In at least one national study of restaurant profits, Washington ranks last among all 50 states in the U.S., according to Vosberg. He said the costs of unemployment benefits, workers’ compensation and the state’s minimum wage of $7.35 an hour –– the highest in the country –– make it hard for restaurants to survive.

“Restaurants are run by entrepreneurs who will always try to make things work despite the high cost of doing business,” Vosberg said. “The problem is that they’re afraid if they raise the cost of their meals, they’ll drive their customers away. It’s a tough business.”

While not commenting specifically on Coco’s because he didn’t know any particulars about why their three locations in Washington are closing, Vosberg said struggling restaurants generally try until “the last minute” to keep going.
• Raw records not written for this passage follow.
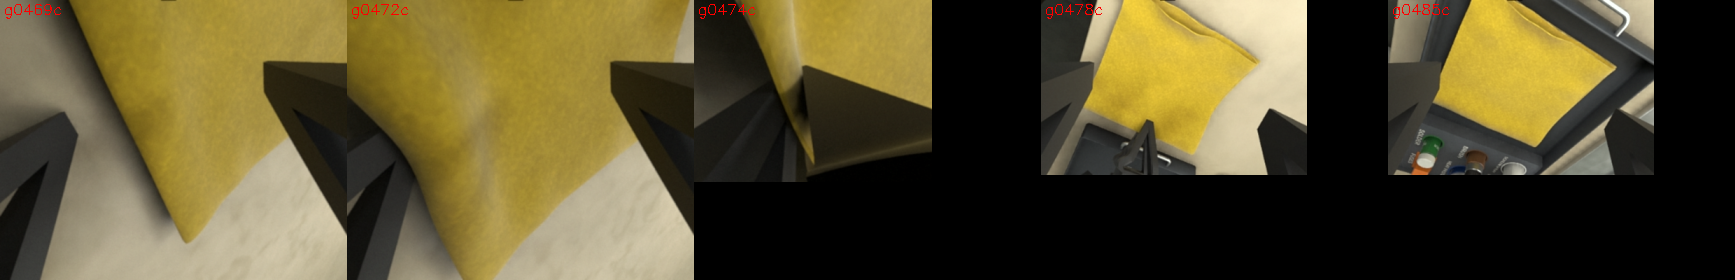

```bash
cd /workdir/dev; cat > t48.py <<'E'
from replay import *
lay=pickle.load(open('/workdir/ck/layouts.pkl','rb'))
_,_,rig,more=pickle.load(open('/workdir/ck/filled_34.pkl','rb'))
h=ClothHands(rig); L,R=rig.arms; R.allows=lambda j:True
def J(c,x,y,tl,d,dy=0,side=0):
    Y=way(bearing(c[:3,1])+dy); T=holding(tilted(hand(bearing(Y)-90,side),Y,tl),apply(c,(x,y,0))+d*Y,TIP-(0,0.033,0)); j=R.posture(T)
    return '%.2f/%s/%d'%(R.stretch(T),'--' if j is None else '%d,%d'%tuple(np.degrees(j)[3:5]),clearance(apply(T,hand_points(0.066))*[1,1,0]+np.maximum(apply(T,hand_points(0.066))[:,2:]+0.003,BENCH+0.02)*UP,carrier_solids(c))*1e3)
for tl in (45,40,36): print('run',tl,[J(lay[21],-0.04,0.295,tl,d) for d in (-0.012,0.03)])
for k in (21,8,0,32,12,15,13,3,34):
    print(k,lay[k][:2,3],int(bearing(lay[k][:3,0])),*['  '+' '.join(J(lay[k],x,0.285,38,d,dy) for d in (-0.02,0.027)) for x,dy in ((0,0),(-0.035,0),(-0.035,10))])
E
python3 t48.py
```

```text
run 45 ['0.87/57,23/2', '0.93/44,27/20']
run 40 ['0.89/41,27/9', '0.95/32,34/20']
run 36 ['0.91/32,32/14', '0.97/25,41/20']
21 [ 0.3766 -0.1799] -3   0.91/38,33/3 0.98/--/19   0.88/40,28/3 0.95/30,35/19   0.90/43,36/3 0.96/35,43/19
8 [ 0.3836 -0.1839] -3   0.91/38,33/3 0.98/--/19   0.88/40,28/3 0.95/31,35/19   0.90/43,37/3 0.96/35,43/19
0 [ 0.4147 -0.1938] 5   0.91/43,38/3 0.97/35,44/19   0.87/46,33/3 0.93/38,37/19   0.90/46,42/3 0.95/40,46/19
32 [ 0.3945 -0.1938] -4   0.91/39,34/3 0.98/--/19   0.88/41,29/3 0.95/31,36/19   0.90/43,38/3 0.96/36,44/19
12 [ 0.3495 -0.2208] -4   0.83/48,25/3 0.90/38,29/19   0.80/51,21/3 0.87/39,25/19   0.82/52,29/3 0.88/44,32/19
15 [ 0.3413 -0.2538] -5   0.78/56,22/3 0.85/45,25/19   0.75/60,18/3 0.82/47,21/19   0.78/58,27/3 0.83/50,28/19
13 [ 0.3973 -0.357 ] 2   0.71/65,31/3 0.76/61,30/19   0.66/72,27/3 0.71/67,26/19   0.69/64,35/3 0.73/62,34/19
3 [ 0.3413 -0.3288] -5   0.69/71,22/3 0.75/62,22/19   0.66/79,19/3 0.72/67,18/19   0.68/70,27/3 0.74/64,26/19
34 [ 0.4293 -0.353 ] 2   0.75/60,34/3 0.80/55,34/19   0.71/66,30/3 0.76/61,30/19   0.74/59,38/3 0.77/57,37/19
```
“With such thin margins, anything that makes them stumble can put them in the fire real fast,” he said. “Suddenly they’re not making payroll, then they aren’t making tax payments. Everything starts to snowball.”

Tim Pickwell, a senior vice president of Coco’s Bakery Restaurant, said the franchisee of the Coco’s here and two others in Washington closed them for “personal financial reasons.”

Although the restaurant industry “is growing, it’s harder to make the bottom line because of thin operating margins,” Vosberg said. “The amount of business may be good, but operating costs are burdensome and the margins are extremely slim.”

The good news for restaurant diners in Federal Way, Vosberg speculated, could be that if Coco’s doesn’t reopen, the willingness of restauranteurs to face business challenges means another eatery could open in the site “real soon.” The building sits on a slight rise above Pacific Highway South, highly visible from the heavily traveled road.

During the 2005 session of the Legislature that opened this week, the Washington Restaurant Association, an industry organization, will resume its annual lobbying for a business climate that’s more friendly than the current labor-related costs imposed by the state, Vosberg said.